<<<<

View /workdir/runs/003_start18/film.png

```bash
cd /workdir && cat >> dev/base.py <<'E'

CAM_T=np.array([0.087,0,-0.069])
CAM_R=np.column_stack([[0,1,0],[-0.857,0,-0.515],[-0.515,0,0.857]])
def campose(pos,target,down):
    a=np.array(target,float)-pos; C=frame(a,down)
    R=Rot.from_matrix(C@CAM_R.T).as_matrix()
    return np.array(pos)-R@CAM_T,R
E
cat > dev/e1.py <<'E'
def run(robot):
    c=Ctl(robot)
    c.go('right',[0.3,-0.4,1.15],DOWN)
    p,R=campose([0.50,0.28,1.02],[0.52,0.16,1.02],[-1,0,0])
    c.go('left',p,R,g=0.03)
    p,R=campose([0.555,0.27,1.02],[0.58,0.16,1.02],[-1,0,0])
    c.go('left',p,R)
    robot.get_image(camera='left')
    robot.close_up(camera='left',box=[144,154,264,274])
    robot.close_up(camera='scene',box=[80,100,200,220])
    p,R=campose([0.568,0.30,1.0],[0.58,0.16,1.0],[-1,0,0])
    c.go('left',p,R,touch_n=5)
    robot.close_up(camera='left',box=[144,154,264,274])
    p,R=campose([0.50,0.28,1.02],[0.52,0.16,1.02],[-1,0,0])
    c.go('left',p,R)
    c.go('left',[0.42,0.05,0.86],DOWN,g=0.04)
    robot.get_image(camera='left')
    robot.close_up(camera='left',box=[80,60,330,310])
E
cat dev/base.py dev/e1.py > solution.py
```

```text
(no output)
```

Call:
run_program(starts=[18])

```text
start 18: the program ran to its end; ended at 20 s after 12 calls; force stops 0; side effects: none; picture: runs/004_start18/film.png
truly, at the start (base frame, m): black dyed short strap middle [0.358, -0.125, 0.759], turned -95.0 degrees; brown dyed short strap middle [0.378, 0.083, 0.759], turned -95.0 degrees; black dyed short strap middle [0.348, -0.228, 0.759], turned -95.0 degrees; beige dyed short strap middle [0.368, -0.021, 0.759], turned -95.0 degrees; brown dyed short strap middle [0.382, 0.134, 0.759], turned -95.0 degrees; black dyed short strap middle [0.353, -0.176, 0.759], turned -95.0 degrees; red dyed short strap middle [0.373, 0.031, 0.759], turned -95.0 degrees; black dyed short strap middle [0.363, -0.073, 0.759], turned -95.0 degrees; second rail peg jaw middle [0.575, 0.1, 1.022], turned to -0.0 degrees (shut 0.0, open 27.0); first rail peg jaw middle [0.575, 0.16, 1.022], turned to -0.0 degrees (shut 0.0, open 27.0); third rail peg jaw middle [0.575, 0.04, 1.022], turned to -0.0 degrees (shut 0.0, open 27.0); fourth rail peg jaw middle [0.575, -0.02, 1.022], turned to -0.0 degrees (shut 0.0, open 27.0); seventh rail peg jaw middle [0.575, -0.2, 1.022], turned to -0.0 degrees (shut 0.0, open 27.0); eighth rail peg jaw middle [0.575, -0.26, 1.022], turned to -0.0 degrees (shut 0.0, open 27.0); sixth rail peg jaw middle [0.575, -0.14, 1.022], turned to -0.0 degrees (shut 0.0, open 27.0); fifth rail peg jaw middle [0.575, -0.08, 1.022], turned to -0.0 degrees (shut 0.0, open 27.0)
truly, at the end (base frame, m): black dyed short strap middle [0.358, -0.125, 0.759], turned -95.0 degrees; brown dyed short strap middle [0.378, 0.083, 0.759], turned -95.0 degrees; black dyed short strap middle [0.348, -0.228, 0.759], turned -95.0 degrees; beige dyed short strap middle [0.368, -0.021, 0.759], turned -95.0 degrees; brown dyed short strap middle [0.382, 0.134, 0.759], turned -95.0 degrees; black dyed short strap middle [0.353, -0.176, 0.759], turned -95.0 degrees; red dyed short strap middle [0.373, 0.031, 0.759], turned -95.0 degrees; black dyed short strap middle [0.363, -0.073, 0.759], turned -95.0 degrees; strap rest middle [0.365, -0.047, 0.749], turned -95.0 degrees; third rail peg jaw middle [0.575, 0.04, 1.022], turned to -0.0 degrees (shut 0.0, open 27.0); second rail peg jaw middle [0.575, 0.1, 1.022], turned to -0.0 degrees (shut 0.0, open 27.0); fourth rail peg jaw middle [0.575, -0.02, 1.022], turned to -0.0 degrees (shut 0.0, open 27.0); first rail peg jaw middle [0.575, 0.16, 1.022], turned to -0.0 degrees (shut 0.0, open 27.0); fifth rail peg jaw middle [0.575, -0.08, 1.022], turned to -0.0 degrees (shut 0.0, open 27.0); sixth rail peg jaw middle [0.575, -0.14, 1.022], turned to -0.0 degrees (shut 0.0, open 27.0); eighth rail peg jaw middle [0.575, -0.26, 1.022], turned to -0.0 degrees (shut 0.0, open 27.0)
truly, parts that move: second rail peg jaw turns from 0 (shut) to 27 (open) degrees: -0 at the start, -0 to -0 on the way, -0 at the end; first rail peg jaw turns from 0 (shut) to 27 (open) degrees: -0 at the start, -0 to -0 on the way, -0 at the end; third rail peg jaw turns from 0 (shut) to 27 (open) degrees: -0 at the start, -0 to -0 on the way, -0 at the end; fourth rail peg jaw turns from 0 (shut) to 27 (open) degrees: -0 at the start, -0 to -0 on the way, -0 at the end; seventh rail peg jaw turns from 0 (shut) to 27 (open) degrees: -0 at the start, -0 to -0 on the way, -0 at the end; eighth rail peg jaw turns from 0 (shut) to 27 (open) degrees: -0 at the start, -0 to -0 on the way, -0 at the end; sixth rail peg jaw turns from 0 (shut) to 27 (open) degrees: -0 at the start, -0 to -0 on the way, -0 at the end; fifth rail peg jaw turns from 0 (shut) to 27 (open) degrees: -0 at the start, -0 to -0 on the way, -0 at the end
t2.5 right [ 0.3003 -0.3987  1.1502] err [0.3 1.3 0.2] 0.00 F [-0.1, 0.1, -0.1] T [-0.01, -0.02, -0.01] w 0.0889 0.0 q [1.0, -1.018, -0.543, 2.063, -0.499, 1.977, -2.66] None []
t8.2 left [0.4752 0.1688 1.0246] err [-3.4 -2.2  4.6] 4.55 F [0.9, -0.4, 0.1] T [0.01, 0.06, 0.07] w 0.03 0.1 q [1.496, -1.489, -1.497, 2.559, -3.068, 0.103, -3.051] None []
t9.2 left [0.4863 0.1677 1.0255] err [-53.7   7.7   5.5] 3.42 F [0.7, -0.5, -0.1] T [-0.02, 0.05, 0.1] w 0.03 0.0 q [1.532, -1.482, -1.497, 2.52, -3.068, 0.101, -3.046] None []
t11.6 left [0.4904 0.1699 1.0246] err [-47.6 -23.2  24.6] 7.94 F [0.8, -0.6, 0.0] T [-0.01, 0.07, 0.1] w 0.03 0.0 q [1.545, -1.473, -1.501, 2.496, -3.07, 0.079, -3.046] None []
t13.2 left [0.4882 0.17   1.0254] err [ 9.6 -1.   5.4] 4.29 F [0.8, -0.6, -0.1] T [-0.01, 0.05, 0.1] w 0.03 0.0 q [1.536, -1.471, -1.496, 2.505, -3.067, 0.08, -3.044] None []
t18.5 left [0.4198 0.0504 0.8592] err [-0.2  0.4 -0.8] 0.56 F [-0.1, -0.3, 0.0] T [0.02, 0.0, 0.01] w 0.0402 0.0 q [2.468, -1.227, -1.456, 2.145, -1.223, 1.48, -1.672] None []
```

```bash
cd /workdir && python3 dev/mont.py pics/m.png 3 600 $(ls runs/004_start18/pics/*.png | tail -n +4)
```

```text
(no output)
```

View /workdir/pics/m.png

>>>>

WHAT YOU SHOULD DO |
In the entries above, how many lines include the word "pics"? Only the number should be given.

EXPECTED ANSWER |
2